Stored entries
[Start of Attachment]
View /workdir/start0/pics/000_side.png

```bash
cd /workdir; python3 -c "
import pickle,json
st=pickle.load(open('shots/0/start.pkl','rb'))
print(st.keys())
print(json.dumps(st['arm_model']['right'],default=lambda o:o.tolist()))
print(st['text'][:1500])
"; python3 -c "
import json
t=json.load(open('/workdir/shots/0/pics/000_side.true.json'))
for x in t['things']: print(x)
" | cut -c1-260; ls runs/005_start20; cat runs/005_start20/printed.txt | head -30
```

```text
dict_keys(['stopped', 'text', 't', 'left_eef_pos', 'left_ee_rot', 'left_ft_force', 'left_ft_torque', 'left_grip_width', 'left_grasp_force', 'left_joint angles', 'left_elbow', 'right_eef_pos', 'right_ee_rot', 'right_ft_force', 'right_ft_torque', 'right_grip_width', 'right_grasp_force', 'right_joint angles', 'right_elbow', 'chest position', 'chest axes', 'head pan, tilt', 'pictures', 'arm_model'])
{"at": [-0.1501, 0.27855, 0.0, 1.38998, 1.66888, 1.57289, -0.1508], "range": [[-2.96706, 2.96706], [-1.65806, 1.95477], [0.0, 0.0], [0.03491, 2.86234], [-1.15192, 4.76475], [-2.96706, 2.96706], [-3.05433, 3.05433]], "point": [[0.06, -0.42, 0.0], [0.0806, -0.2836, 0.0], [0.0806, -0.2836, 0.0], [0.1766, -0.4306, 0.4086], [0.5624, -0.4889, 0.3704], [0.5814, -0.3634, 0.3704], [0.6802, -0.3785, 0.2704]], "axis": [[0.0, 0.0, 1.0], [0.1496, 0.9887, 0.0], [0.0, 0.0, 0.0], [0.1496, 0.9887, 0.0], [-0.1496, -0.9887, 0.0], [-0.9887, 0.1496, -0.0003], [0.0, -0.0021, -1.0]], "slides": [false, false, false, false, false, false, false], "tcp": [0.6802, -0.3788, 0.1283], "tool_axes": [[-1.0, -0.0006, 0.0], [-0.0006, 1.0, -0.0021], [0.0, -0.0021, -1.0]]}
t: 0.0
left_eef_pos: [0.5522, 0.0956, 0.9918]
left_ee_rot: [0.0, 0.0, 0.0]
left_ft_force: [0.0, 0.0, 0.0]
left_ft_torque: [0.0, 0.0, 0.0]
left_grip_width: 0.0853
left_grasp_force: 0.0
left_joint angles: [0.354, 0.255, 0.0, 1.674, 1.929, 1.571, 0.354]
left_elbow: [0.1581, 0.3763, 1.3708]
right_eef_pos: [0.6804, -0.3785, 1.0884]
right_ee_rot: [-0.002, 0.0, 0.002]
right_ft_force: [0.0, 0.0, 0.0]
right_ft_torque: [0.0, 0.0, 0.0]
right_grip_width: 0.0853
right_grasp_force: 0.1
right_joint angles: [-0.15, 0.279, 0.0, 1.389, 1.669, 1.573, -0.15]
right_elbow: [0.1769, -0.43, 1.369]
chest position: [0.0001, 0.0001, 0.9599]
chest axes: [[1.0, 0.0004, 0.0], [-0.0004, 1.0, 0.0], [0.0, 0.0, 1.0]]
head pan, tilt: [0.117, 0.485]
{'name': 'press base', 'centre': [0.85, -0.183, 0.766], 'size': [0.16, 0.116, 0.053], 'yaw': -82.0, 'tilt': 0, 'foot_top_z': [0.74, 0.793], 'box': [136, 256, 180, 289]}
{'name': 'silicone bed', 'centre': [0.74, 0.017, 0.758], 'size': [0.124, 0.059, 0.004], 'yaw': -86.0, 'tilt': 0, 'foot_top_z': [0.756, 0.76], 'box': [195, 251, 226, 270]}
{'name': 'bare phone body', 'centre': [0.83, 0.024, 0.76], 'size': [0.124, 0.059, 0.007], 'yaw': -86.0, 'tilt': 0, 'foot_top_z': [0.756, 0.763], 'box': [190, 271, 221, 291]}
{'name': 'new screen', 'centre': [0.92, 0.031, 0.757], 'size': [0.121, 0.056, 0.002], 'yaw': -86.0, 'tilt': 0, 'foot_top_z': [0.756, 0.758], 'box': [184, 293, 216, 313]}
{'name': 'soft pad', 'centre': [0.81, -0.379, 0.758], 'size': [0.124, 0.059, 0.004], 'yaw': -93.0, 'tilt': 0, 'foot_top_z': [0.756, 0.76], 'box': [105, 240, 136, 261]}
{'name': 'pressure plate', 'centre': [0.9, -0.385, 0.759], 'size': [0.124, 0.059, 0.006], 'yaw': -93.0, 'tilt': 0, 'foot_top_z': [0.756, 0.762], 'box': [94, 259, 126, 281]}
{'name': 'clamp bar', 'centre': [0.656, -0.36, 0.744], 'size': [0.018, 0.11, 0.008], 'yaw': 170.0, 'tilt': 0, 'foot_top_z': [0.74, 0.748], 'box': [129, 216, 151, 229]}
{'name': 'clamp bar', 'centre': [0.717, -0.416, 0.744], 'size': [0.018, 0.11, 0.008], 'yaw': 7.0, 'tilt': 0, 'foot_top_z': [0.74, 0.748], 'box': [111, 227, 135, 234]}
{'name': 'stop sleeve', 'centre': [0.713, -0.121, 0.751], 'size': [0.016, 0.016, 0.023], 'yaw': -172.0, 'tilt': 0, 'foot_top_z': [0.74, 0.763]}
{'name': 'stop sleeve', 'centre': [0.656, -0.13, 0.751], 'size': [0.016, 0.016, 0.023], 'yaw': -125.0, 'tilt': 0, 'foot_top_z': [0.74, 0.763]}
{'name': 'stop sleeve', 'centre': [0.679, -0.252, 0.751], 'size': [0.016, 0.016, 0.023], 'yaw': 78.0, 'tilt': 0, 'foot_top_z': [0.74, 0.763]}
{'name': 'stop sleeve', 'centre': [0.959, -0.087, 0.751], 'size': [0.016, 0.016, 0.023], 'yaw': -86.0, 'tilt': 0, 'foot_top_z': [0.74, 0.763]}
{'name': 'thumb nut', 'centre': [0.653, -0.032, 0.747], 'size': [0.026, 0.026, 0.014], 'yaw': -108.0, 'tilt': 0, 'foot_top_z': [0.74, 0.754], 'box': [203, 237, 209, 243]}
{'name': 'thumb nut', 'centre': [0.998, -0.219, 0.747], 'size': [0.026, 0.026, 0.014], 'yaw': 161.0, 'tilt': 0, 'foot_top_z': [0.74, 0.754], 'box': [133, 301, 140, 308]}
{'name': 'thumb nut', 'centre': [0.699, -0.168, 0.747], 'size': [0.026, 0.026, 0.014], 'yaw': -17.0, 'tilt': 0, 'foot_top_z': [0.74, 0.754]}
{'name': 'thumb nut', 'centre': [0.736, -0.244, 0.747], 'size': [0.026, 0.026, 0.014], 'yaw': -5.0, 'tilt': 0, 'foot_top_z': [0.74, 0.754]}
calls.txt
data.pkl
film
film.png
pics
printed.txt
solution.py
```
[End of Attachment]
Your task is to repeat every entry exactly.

View /workdir/start0/pics/000_side.png

```bash
cd /workdir; python3 -c "
import pickle,json
st=pickle.load(open('shots/0/start.pkl','rb'))
print(st.keys())
print(json.dumps(st['arm_model']['right'],default=lambda o:o.tolist()))
print(st['text'][:1500])
"; python3 -c "
import json
t=json.load(open('/workdir/shots/0/pics/000_side.true.json'))
for x in t['things']: print(x)
" | cut -c1-260; ls runs/005_start20; cat runs/005_start20/printed.txt | head -30
```

```text
dict_keys(['stopped', 'text', 't', 'left_eef_pos', 'left_ee_rot', 'left_ft_force', 'left_ft_torque', 'left_grip_width', 'left_grasp_force', 'left_joint angles', 'left_elbow', 'right_eef_pos', 'right_ee_rot', 'right_ft_force', 'right_ft_torque', 'right_grip_width', 'right_grasp_force', 'right_joint angles', 'right_elbow', 'chest position', 'chest axes', 'head pan, tilt', 'pictures', 'arm_model'])
{"at": [-0.1501, 0.27855, 0.0, 1.38998, 1.66888, 1.57289, -0.1508], "range": [[-2.96706, 2.96706], [-1.65806, 1.95477], [0.0, 0.0], [0.03491, 2.86234], [-1.15192, 4.76475], [-2.96706, 2.96706], [-3.05433, 3.05433]], "point": [[0.06, -0.42, 0.0], [0.0806, -0.2836, 0.0], [0.0806, -0.2836, 0.0], [0.1766, -0.4306, 0.4086], [0.5624, -0.4889, 0.3704], [0.5814, -0.3634, 0.3704], [0.6802, -0.3785, 0.2704]], "axis": [[0.0, 0.0, 1.0], [0.1496, 0.9887, 0.0], [0.0, 0.0, 0.0], [0.1496, 0.9887, 0.0], [-0.1496, -0.9887, 0.0], [-0.9887, 0.1496, -0.0003], [0.0, -0.0021, -1.0]], "slides": [false, false, false, false, false, false, false], "tcp": [0.6802, -0.3788, 0.1283], "tool_axes": [[-1.0, -0.0006, 0.0], [-0.0006, 1.0, -0.0021], [0.0, -0.0021, -1.0]]}
t: 0.0
left_eef_pos: [0.5522, 0.0956, 0.9918]
left_ee_rot: [0.0, 0.0, 0.0]
left_ft_force: [0.0, 0.0, 0.0]
left_ft_torque: [0.0, 0.0, 0.0]
left_grip_width: 0.0853
left_grasp_force: 0.0
left_joint angles: [0.354, 0.255, 0.0, 1.674, 1.929, 1.571, 0.354]
left_elbow: [0.1581, 0.3763, 1.3708]
right_eef_pos: [0.6804, -0.3785, 1.0884]
right_ee_rot: [-0.002, 0.0, 0.002]
right_ft_force: [0.0, 0.0, 0.0]
right_ft_torque: [0.0, 0.0, 0.0]
right_grip_width: 0.0853
right_grasp_force: 0.1
right_joint angles: [-0.15, 0.279, 0.0, 1.389, 1.669, 1.573, -0.15]
right_elbow: [0.1769, -0.43, 1.369]
chest position: [0.0001, 0.0001, 0.9599]
chest axes: [[1.0, 0.0004, 0.0], [-0.0004, 1.0, 0.0], [0.0, 0.0, 1.0]]
head pan, tilt: [0.117, 0.485]
{'name': 'press base', 'centre': [0.85, -0.183, 0.766], 'size': [0.16, 0.116, 0.053], 'yaw': -82.0, 'tilt': 0, 'foot_top_z': [0.74, 0.793], 'box': [136, 256, 180, 289]}
{'name': 'silicone bed', 'centre': [0.74, 0.017, 0.758], 'size': [0.124, 0.059, 0.004], 'yaw': -86.0, 'tilt': 0, 'foot_top_z': [0.756, 0.76], 'box': [195, 251, 226, 270]}
{'name': 'bare phone body', 'centre': [0.83, 0.024, 0.76], 'size': [0.124, 0.059, 0.007], 'yaw': -86.0, 'tilt': 0, 'foot_top_z': [0.756, 0.763], 'box': [190, 271, 221, 291]}
{'name': 'new screen', 'centre': [0.92, 0.031, 0.757], 'size': [0.121, 0.056, 0.002], 'yaw': -86.0, 'tilt': 0, 'foot_top_z': [0.756, 0.758], 'box': [184, 293, 216, 313]}
{'name': 'soft pad', 'centre': [0.81, -0.379, 0.758], 'size': [0.124, 0.059, 0.004], 'yaw': -93.0, 'tilt': 0, 'foot_top_z': [0.756, 0.76], 'box': [105, 240, 136, 261]}
{'name': 'pressure plate', 'centre': [0.9, -0.385, 0.759], 'size': [0.124, 0.059, 0.006], 'yaw': -93.0, 'tilt': 0, 'foot_top_z': [0.756, 0.762], 'box': [94, 259, 126, 281]}
{'name': 'clamp bar', 'centre': [0.656, -0.36, 0.744], 'size': [0.018, 0.11, 0.008], 'yaw': 170.0, 'tilt': 0, 'foot_top_z': [0.74, 0.748], 'box': [129, 216, 151, 229]}
{'name': 'clamp bar', 'centre': [0.717, -0.416, 0.744], 'size': [0.018, 0.11, 0.008], 'yaw': 7.0, 'tilt': 0, 'foot_top_z': [0.74, 0.748], 'box': [111, 227, 135, 234]}
{'name': 'stop sleeve', 'centre': [0.713, -0.121, 0.751], 'size': [0.016, 0.016, 0.023], 'yaw': -172.0, 'tilt': 0, 'foot_top_z': [0.74, 0.763]}
{'name': 'stop sleeve', 'centre': [0.656, -0.13, 0.751], 'size': [0.016, 0.016, 0.023], 'yaw': -125.0, 'tilt': 0, 'foot_top_z': [0.74, 0.763]}
{'name': 'stop sleeve', 'centre': [0.679, -0.252, 0.751], 'size': [0.016, 0.016, 0.023], 'yaw': 78.0, 'tilt': 0, 'foot_top_z': [0.74, 0.763]}
{'name': 'stop sleeve', 'centre': [0.959, -0.087, 0.751], 'size': [0.016, 0.016, 0.023], 'yaw': -86.0, 'tilt': 0, 'foot_top_z': [0.74, 0.763]}
{'name': 'thumb nut', 'centre': [0.653, -0.032, 0.747], 'size': [0.026, 0.026, 0.014], 'yaw': -108.0, 'tilt': 0, 'foot_top_z': [0.74, 0.754], 'box': [203, 237, 209, 243]}
{'name': 'thumb nut', 'centre': [0.998, -0.219, 0.747], 'size': [0.026, 0.026, 0.014], 'yaw': 161.0, 'tilt': 0, 'foot_top_z': [0.74, 0.754], 'box': [133, 301, 140, 308]}
{'name': 'thumb nut', 'centre': [0.699, -0.168, 0.747], 'size': [0.026, 0.026, 0.014], 'yaw': -17.0, 'tilt': 0, 'foot_top_z': [0.74, 0.754]}
{'name': 'thumb nut', 'centre': [0.736, -0.244, 0.747], 'size': [0.026, 0.026, 0.014], 'yaw': -5.0, 'tilt': 0, 'foot_top_z': [0.74, 0.754]}
calls.txt
data.pkl
film
film.png
pics
printed.txt
solution.py
```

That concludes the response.